Encouraged by rising uranium prices and government support for nuclear energy, Energy Fuels has restarted production at three of its uranium mines in Arizona and Utah. Chalmers indicated that the company expects to produce between 150,000 to 500,000 pounds of U3O8 during 2024, with production anticipated to increase further in 2025 as they process uranium ore and alternate feed materials from their current stockpiles.

"The substantial increase in uranium prices, U.S. government support for nuclear energy, and a global focus on reducing carbon emissions have driven us to resume large-scale uranium production," the CEO said. "We are uniquely positioned to take advantage of favorable policy and market conditions."

North of the border, with the market already feeling the effects of the import ban, Cameco, a Canadian uranium producer, reported a significant increase in its earnings due to rising uranium prices and long-term order growth.

Witnessing a 157% jump in its second quarter 2024 earnings report, Cameco is seeing first-hand the benefits of the ban being put in order.

"The need to replace retiring fossil fuel generation is clear, and nuclear energy is being recognized as a critical tool in the fight against climate change," said Cameco President and CEO Tim Gitzel.

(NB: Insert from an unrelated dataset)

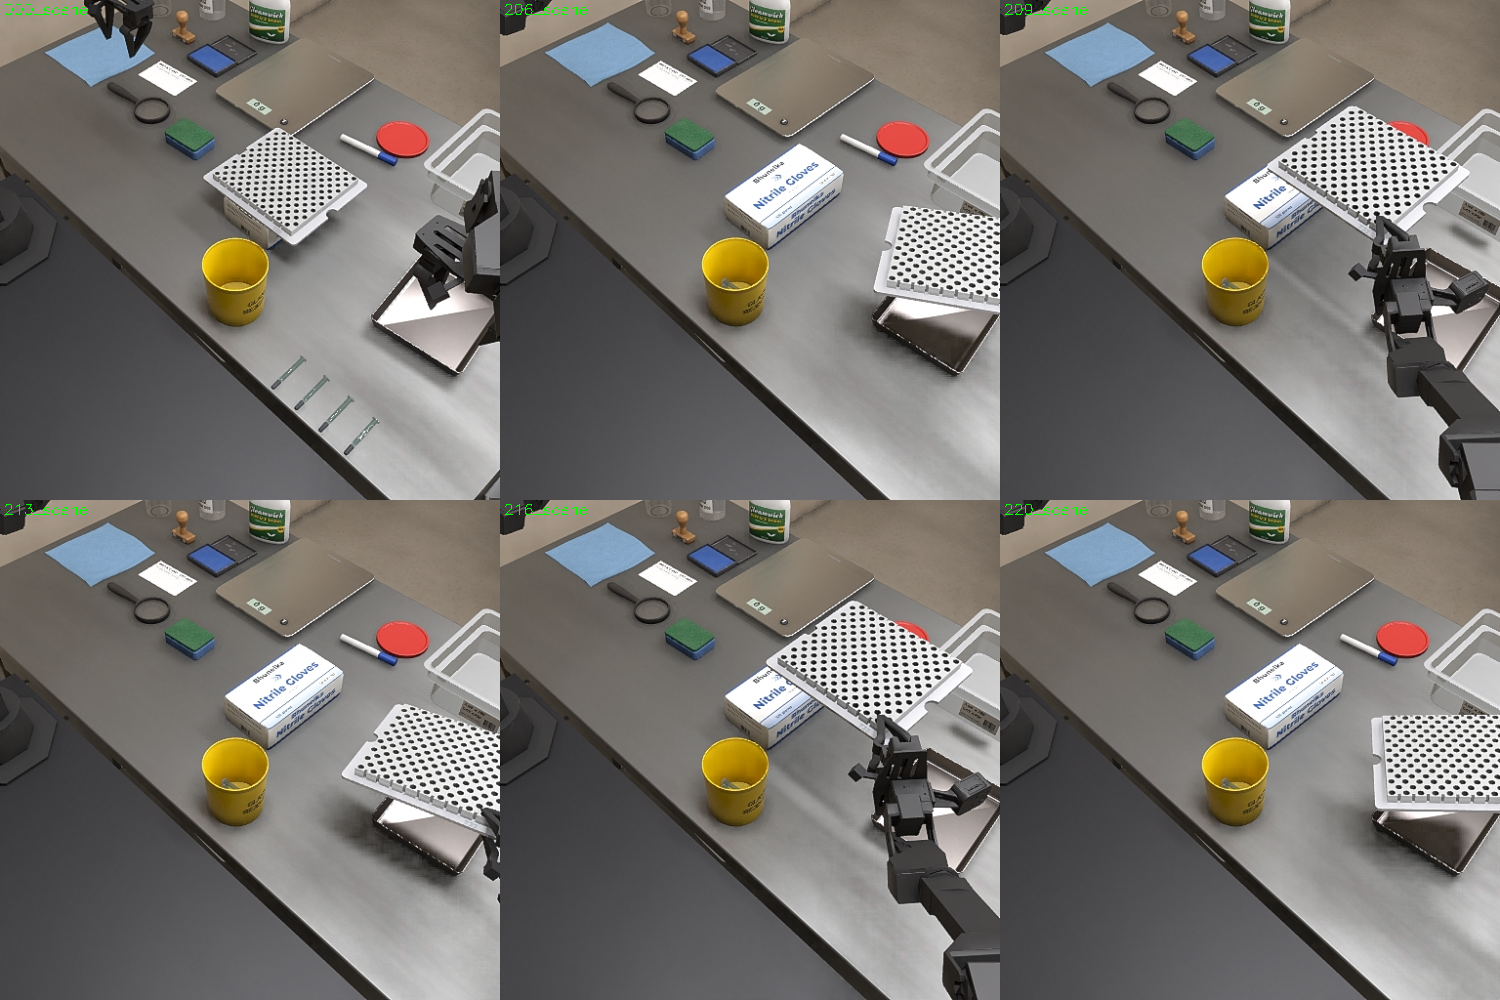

Add this proof to the list of companies and projects shifting focus to this fuel commodity, and regardless of its designation as a critical mineral, uranium is seeing a rush not seen since the days of the Manhattan Project.

Though it took years of preparation, the U.S. is now poised to enhance its energy security, support its nuclear fleet, and contribute significantly to global efforts to combat climate change through the expanded use of nuclear power. While the journey ahead is fraught with challenges, the groundwork is being laid for a more resilient and sustainable nuclear energy future.